One is at a loss to understand how British troops fighting in Afghanistan and Iraq were keeping Britain safe as claimed by the two ex-Prime Ministers. They were involved in operations taking place thousands of miles away from Britain in a campaign based on falsified intelligence reports and not in defending the territorial integrity of Britain, as was the case with Sri Lankan soldiers.
Notwithstanding denials by the British establishment, chief prosecutor at the ICC in The Hague, Fatou Bensouda, on December 04, in a 74-page report delivered in New York has declared there is a “reasonable basis” to believe that UK soldiers committed war crimes against detainees during the Iraq conflict. In her conclusion on the long-running inquiry into the role of British troops in Iraq between 2003 and 2008, Bensouda said: “The prosecutor’s office has reached the conclusion that there is a reasonable basis to believe that members of the UK armed forces committed war crimes within the jurisdiction of the court against persons in their custody.” Bensouda does, however, dismiss allegations that British troops committed any war crimes on the battlefield.
Even though British defense officials have previously claimed “We are confident that our existing efforts to investigate allegations preclude the need for an investigation by the ICC,” the latest ICC report indicates, Britain obviously lacks the capacity to conduct a credible investigation when it involves its own soldiers. As such, would Britain agree to an investigation by a PoE similar to that convened to investigate Sri Lanka?

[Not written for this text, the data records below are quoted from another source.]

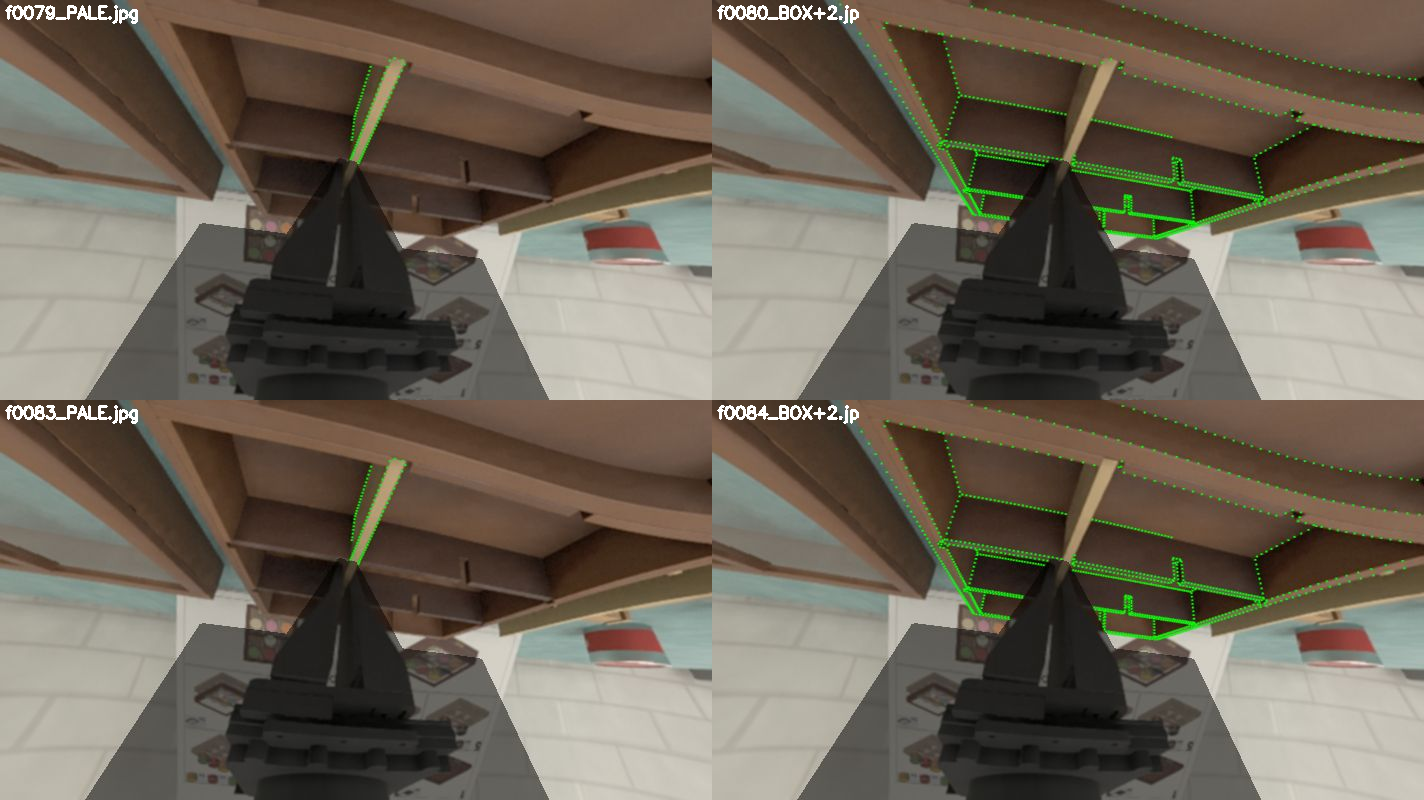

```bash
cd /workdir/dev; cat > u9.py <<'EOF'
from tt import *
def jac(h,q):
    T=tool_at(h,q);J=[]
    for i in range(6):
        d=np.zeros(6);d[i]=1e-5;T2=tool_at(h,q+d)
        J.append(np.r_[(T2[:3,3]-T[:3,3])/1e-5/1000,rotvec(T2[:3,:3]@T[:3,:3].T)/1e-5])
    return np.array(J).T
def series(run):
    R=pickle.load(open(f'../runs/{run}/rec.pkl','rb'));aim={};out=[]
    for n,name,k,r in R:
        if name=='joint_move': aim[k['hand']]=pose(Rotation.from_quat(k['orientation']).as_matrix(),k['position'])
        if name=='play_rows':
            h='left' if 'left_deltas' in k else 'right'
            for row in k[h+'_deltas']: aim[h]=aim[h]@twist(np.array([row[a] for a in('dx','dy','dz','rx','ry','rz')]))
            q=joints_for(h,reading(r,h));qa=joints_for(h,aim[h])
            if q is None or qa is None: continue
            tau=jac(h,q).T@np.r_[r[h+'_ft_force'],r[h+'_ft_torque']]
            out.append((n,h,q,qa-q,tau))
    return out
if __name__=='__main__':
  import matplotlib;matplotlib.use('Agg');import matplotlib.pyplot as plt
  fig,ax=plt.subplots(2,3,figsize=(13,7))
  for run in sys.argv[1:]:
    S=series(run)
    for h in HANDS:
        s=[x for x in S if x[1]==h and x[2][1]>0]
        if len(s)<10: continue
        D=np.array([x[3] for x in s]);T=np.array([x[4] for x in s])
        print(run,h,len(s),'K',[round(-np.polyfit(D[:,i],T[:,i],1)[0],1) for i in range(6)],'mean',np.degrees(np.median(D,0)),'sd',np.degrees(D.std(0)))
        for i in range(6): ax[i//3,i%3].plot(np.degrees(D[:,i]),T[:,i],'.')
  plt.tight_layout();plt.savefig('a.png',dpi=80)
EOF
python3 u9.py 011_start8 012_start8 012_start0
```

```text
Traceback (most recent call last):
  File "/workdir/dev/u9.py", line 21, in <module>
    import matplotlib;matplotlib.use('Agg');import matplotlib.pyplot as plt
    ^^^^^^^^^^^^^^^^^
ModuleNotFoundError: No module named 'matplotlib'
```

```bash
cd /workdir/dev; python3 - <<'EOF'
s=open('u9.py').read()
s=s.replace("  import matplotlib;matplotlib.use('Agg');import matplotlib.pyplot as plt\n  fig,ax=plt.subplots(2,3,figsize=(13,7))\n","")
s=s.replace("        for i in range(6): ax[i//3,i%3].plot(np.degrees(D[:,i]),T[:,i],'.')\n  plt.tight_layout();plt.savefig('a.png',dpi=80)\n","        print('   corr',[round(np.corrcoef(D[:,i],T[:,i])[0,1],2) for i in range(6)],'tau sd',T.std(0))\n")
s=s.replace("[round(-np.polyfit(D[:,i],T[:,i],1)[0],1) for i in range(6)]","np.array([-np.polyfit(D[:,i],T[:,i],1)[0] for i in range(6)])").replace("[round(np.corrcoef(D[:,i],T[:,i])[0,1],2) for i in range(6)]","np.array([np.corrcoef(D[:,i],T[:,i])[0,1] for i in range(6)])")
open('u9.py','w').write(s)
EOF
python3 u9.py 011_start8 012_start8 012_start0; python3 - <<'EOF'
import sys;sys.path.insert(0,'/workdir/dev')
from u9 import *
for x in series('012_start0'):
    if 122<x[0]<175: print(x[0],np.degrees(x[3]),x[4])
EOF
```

The HC has referred to tragedies. Therefore, it would be appropriate to briefly examine the tragedy faced by the people of Diego Garcia (Chagossians), an atoll just south of the equator in the central Indian Ocean, and the largest of 60 small islands comprising the Chagos Archipelago. Diego Garcia became a colony of the UK after the Napoleonic Wars as part of the Treaty of Paris (1814), and from 1814 to 1965, it was administered by the Colony of Mauritius. In 1965, it was detached and included in the newly created British Indian Ocean Territory (BIOT). In the early 1960s, UK agreed to permit the US to establish a naval communication station on one of its island territories. Diego Garcia was the selected location. In December 1966, the US and the UK executed an agreement through an Exchange of Notes which permitted the US to use the BIOT for defense purposes for 50 years until December 2016, followed by a 20-year extension (to 2036) without a monetary payment. However, the UK received a USD 14 million discount from the US on the acquisition of submarine-launched ballistic missile system, Polaris missiles. Between 1968 and 1973, Plantations in Diego Garcia, the sole livelihood of the Chagossians were closed to satisfy the US requirement of an uninhabited island. The British government deported 426 families, numbering 1,151 Chagossians to Mauritius and Seychelles with no right of return. According to Wikileaks CableGate documents (reference ID “09LONDON1156“), in a calculated move planned in 2009, the UK proposed that the BIOT become a “marine reserve” with the aim of preventing the former inhabitants from returning to their lands.
Since the HC laments of tragedies and distortion of the truth, what is Britain’s take on the enforced exile of 1,151 people from their homeland? How does Britain reconcile the forcible eviction of an entire populace of an island with International Human Rights, Humanitarian or any other laws it claims to uphold?
As ‘truth-telling’ in the Sri Lankan context is a major concern for Britain, could its envoy in Colombo enlighten us Sri Lankans with the unvarnished truth without distortions, on the few issues raised?